Die Bußgeld-Sachbearbeiterin der Stadt Bad Säckingen, Christina Scholz, betont im Gespräch mit unserer Zeitung, dass ungeimpfte Personen, die quasi zu touristischen Zwecken in einem Risikogebiet waren – und die Schweiz zählt ausdrücklich auch dazu – bei ihrer Einreise in häusliche Quarantäne gehen müssen. Und ein Bußgeld komme für jeden, der erwischt wird, noch oben drauf: „Der Regelsatz liegt bei zwischen 200 und 400 Euro.

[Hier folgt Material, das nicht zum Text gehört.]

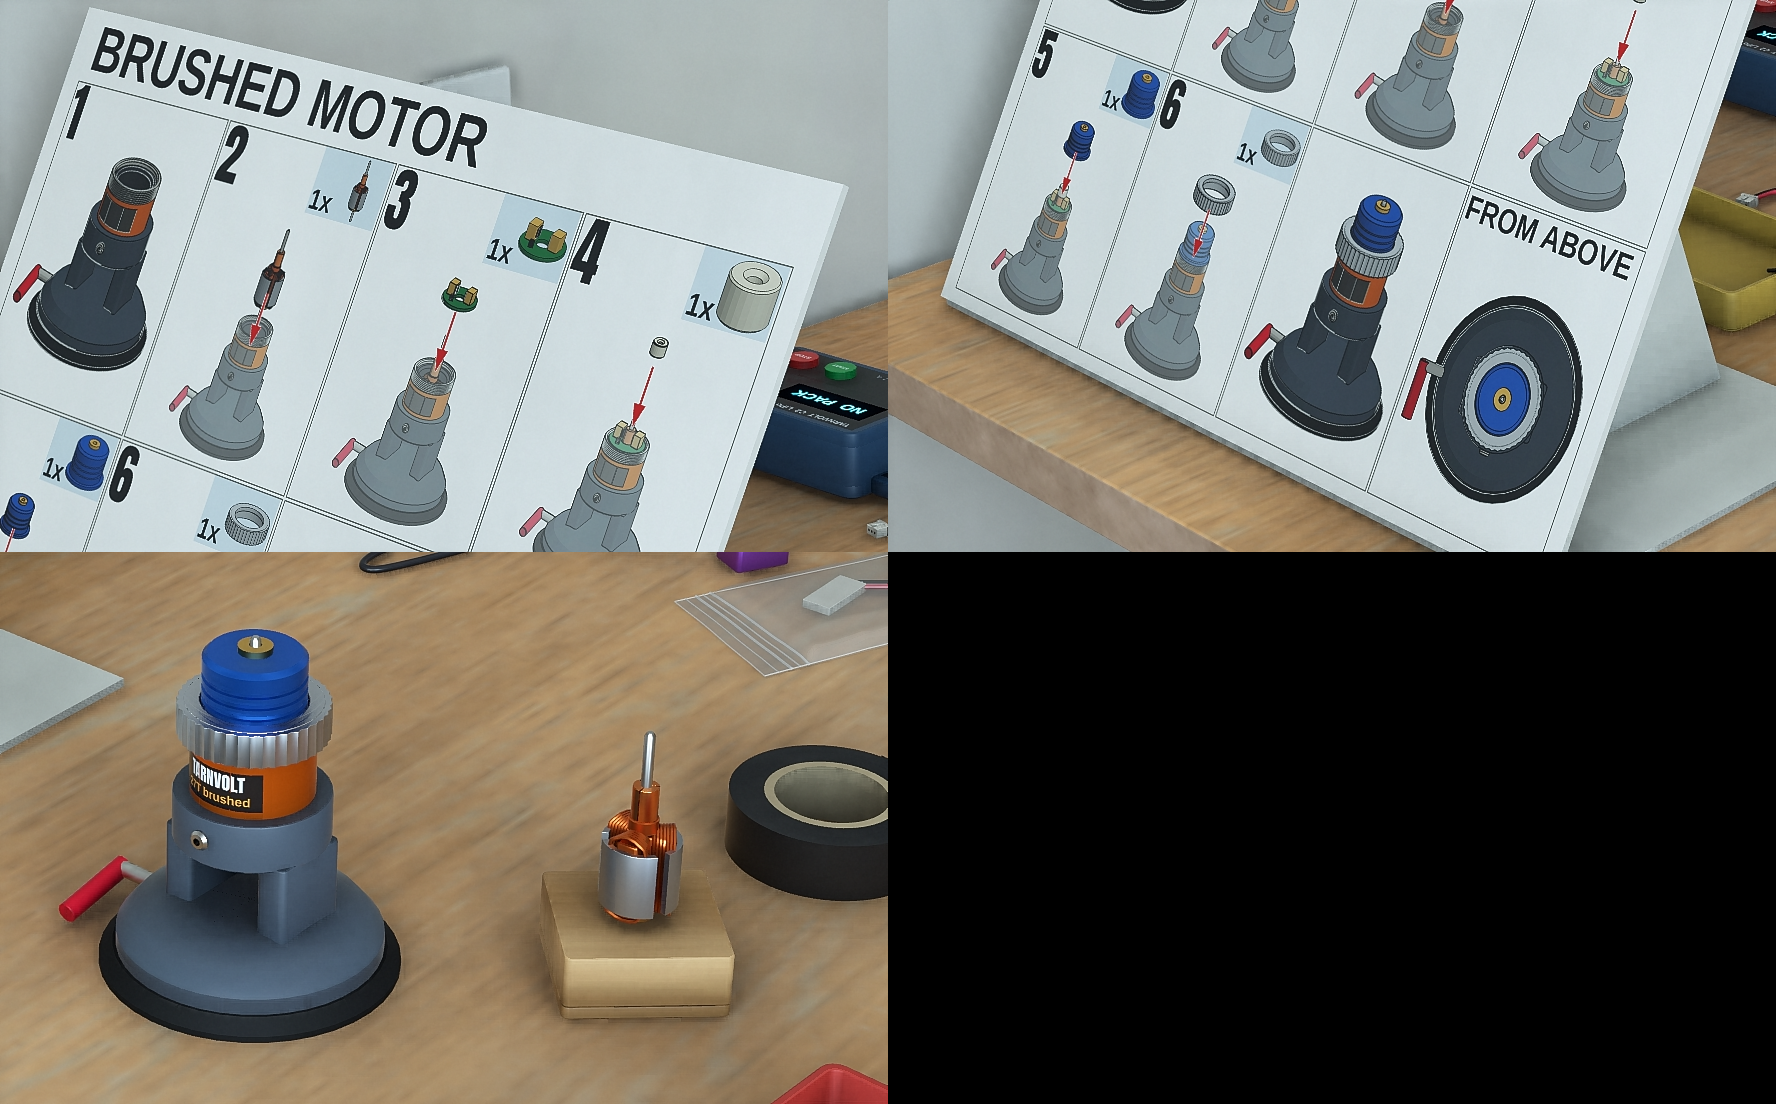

Verfügt ein Jugendlicher nicht über die nötigen liquiden Mittel, kann das gegebenenfalls auch in Arbeitsstunden umgewandelt werden.“
Grenzübertritt und Ausgangsbeschränkungen
Problem der Zuständigkeit
Die Krux ist jedoch die Frage, wer Verstöße gegen die Corona-Verordnung an der Grenze kontrolliert und ahndet. Eigentlich ist die Bundespolizei für Grenzkontrollen zuständig, wie Friedrich Blaschke, Sprecher der Bundespolizei Weil am Rhein, darstellt: „Grenzkontrollen gibt es derzeit aber gar nicht, sonst müssten die Grenzübergänge komplett geschlossen werden.“ Vielmehr befasse sich die Bundespolizei mit der sogenannten „intensivierten Schleierfahndung“, wobei die Beamten sich in einem Umkreis von 30 Kilometern zur Grenze bewegten. Dabei gehe es aber nicht um Grenzübertritte als solche, sondern um etwaige damit verbundene Verbrechen wie Menschenhandel oder Schmuggel, so Blaschke.
Die Landespolizei sei zwar laut Polizeisprecher Mathias Albicker für die Kontrolle der Ausgangssperre zwischen 22 und 5 Uhr zuständig. Allerdings: „Wir dürfen keine Grenzübertritte kontrollieren. Wir sind eher im Hinterland unterwegs.“
Formal zuständig sind die Ordnungsämter als verlängerter Arm des Sozialministeriums, das die Corona-Verordnungen erlässt. Doch wie Bad Säckingens Ordnungsamtleiter Markus Haag schildert, könnten die Kontrollen nur in der Arbeitszeit bis 17 Uhr gewährleistet werden. Danach sei man wiederum auf die Amtshilfe durch die Polizei angewiesen.
Im Schweizer Fernsehen äußern sich deutsche Jugendliche freimütig, warum sie in die Schweiz gehen. Der Tenor: Der Freiheitsdrang, die Vorfreude, sich mit anderen zu treffen, sei einfach größer als die Angst erwischt zu werden. Und tatsächlich, ist das Risiko, beim illegalen Zurückschleichen in die Heimat aufzufliegen, relativ gering. Zumindest bisher.